O modelo de privatização tem ainda dois problemas que comprometem a redução do custo da energia, segundo especialistas. Primeiro, não oferece nenhum mecanismo para aliviar o peso de energia para a indústria, um custo que chega ao consumidor embutido no preço final dos produtos.

O gasto com energia representa 48% do custo do leite, 25% do cimento, 32% do frango, 10% do custo do açúcar e de materiais de construção da casa popular, segundo a Abrace, entidade dos grandes consumidores de energia.

A energia elétrica responde, em média, por 12% do custo mensal familiar. Na cesta de consumo de 16,7 milhões de famílias com renda de até dois salários mínimos, essa despesa sobe para cerca de 15%.

"O custo invisível da energia vai continuar no preço dos produtos", diz Paulo Pedrosa, presidente da Abrace.

Outro risco para a redução no preço da energia, avaliam especialistas, é o porte final da nova empresa. Mesmo sem Itaipu, que será transferida para outra estatal, a Eletrobras vai ter 26% da geração. Será um gigante. A segunda no ranking, a Engie, tem menos de 6% do mercado.

Inicialmente, as usinas de Tucuruí e Mascarenhas, que são grandes geradoras, seriam privatizadas em separado, reduzindo o peso da nova companhia e incentivando a concorrência.

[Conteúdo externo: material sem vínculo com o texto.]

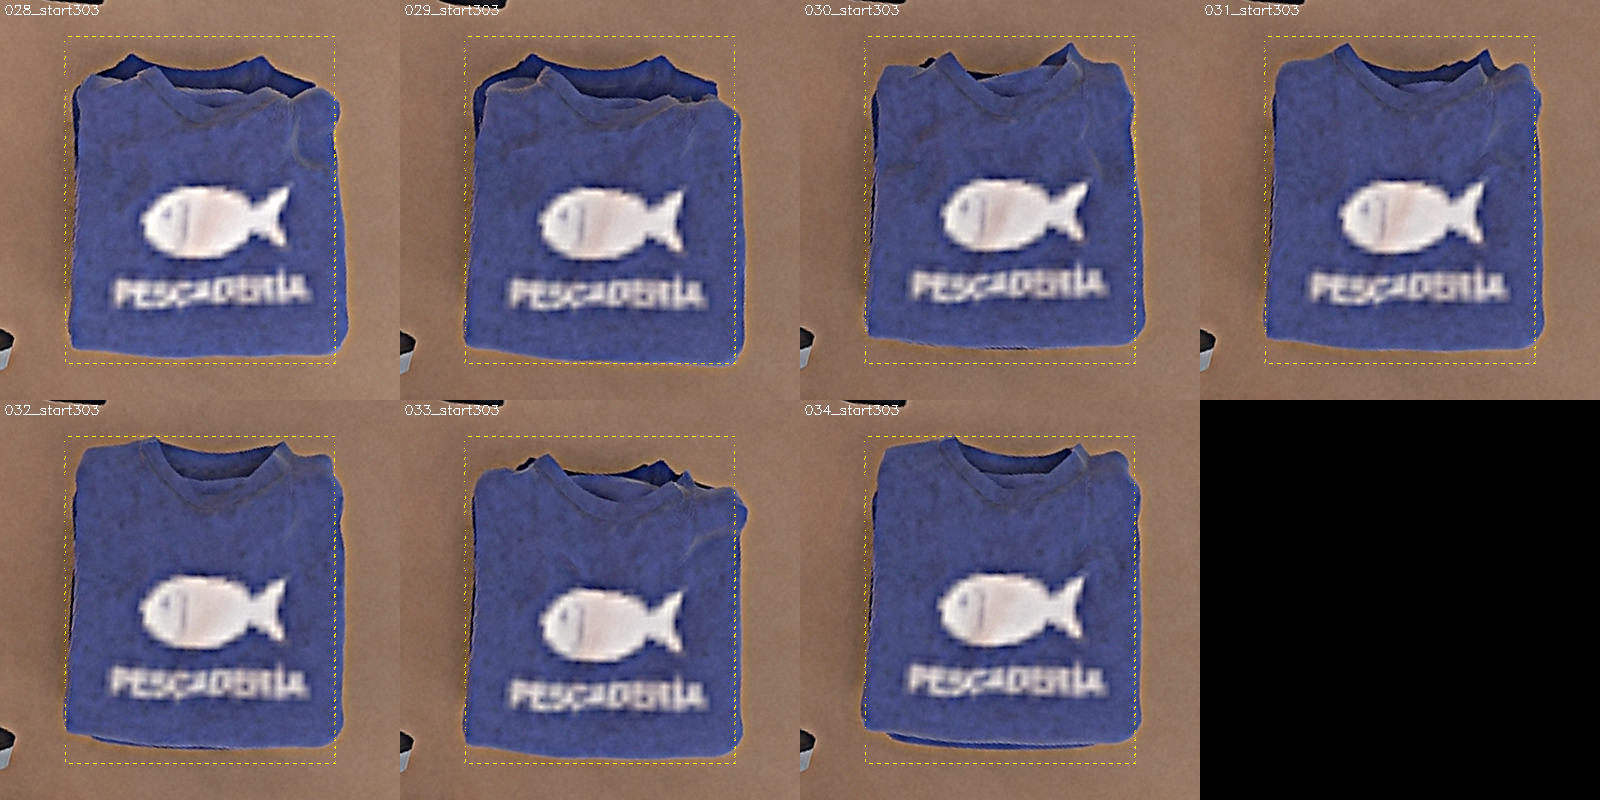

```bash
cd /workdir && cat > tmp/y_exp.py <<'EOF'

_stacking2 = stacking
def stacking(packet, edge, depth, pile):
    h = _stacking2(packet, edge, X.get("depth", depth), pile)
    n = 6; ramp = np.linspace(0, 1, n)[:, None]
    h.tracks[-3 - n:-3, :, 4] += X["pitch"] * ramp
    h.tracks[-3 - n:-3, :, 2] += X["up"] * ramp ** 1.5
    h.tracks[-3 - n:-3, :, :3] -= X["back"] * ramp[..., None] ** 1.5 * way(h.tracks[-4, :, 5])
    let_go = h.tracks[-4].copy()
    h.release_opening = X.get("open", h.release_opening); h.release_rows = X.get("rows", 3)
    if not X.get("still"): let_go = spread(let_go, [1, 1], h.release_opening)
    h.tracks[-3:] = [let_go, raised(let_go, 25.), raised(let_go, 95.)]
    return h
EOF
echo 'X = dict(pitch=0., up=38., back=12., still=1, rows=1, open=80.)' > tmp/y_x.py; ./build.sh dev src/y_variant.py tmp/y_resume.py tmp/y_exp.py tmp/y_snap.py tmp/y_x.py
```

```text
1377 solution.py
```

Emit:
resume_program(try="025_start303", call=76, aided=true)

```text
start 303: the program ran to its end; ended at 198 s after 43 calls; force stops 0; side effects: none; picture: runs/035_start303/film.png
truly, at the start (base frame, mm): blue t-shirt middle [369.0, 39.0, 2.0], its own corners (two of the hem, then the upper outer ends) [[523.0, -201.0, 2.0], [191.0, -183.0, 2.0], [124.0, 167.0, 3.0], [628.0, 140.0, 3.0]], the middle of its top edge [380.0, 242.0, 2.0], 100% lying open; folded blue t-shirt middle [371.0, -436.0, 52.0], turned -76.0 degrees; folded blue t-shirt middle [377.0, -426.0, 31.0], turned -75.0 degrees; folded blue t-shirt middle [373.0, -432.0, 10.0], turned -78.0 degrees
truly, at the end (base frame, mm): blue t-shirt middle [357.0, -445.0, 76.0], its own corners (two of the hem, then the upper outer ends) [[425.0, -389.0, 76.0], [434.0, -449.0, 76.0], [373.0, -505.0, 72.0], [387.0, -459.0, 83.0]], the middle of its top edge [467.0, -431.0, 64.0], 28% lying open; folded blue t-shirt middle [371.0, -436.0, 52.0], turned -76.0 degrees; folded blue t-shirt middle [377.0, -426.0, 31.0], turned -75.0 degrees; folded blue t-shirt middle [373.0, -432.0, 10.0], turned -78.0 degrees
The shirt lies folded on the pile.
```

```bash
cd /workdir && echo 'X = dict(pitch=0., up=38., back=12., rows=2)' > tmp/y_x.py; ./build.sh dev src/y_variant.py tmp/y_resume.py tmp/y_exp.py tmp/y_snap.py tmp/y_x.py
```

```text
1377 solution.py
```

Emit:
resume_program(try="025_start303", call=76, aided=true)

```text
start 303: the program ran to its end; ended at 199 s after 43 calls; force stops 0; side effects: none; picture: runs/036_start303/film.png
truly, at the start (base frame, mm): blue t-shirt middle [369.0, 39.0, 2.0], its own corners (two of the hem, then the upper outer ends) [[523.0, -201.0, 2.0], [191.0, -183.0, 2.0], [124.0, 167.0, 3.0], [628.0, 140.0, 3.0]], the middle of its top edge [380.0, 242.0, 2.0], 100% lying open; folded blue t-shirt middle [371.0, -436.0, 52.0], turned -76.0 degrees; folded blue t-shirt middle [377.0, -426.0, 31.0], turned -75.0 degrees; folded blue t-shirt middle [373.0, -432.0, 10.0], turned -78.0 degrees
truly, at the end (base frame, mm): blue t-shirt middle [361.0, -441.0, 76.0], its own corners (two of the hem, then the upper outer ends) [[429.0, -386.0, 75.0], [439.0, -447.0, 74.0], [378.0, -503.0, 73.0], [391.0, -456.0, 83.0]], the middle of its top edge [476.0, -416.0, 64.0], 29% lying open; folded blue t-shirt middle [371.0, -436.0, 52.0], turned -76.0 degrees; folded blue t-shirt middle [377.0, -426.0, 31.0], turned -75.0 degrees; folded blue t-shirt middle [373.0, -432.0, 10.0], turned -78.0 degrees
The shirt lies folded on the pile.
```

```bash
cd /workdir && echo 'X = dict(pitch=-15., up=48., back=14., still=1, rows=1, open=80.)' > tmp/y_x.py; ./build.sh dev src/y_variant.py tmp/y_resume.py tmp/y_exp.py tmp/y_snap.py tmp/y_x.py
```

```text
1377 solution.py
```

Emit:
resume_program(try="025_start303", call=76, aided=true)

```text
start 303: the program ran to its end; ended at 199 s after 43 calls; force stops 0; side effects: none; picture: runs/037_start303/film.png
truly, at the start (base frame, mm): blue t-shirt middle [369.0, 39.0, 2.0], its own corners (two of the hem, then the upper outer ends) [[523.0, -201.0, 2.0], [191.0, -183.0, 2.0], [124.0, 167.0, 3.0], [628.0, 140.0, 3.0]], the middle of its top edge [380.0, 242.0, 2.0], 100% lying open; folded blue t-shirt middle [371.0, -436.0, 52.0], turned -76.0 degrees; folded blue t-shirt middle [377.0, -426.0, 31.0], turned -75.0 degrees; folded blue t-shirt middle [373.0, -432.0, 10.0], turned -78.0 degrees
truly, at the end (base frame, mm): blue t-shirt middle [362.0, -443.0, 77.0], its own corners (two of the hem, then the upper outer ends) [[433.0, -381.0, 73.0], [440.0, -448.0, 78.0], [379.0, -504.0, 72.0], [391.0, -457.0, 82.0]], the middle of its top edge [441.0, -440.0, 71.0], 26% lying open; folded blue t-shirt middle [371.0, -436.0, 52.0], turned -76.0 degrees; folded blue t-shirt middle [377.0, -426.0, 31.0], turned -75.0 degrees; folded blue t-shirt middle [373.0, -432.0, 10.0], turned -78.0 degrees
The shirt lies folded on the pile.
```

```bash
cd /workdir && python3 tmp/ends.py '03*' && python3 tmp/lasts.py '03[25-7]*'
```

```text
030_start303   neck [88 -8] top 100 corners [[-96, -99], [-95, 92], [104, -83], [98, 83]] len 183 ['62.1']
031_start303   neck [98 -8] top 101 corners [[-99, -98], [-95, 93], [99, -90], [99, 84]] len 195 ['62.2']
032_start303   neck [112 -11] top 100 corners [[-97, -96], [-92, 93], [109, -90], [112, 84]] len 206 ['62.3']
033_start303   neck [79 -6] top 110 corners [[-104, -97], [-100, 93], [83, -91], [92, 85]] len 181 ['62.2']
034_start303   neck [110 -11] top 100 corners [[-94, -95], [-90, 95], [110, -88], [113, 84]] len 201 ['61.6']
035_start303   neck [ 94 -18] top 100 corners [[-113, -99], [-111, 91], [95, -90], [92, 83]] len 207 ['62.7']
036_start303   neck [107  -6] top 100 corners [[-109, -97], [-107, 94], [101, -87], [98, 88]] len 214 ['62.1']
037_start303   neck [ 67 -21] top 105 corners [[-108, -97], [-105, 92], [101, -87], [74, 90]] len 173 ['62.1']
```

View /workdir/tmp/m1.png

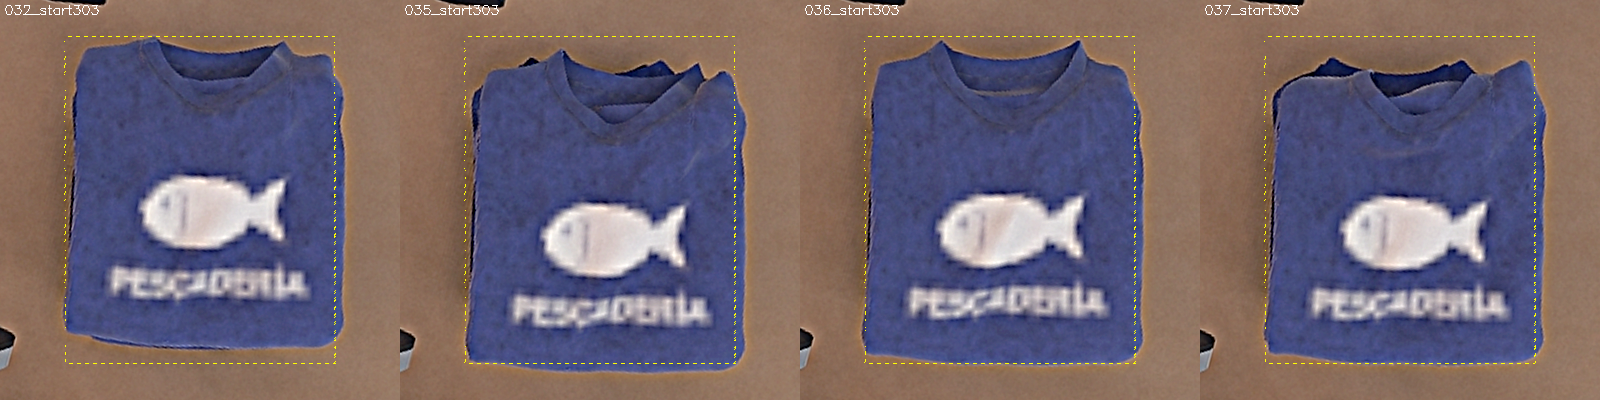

Sem uma discussão mais ampla, porém, elas foram incluídas no pacote da privatização.

"Minha opinião é que, a esta altura, não dá para parar o processo, pois o prejuízo seria alto, mas a oferta da Eletrobras vai entrar para história como a pior privatização já feita", diz Elena Landau, economista e sócia do escritório de advocacia Sergio Bermudes.

Na avaliação de Elena, que foi diretora de Desestatização do BNDES, pelo porte da Eletrobras, sua privatização permitiria a reorganização estrutural da área de energia no Brasil, após um amplo debate. Foi o que ocorreu na privatização do Sistema Telebras, diz ela, o que levou à popularização e à queda no preço do telefone.

Entre os defensores da desestatização, o que se espera é que, livre da ingerência política, a Eletrobras ganhe eficiência e consiga oferecer produtos e serviços mais modernos a preços competitivos.

"A privatização é por natureza controversa. Você pode dizer 'se a estatal é tão boa, por que o Estado não fica com ela e rentabiliza os seus benefícios?' --é um debate legítimo", diz Luiz Augusto Barroso, diretor-presidente da consultoria PSR e ex-presidente da Empresa de Pesquisa Energética, responsável pelo planejamento do setor elétrico no Brasil.

"A questão é que o Estado não consegue manter a empresa competitiva dentro de uma indústria em transformação, então, por que não vender e cuidar das atribuições características do Estado, como educação, saúde e segurança pública?"

A reportagem procurou o BNDES e o Ministério das Minas e Energia para contrapor as críticas. Ambos responderam que estão cumprindo o período de silêncio. Esse prazo, estabelecido em lei, normalmente ocorre 60 dias antes da data fixada para uma operação em Bolsa. A data da oferta da Eletrobras ainda não foi definida.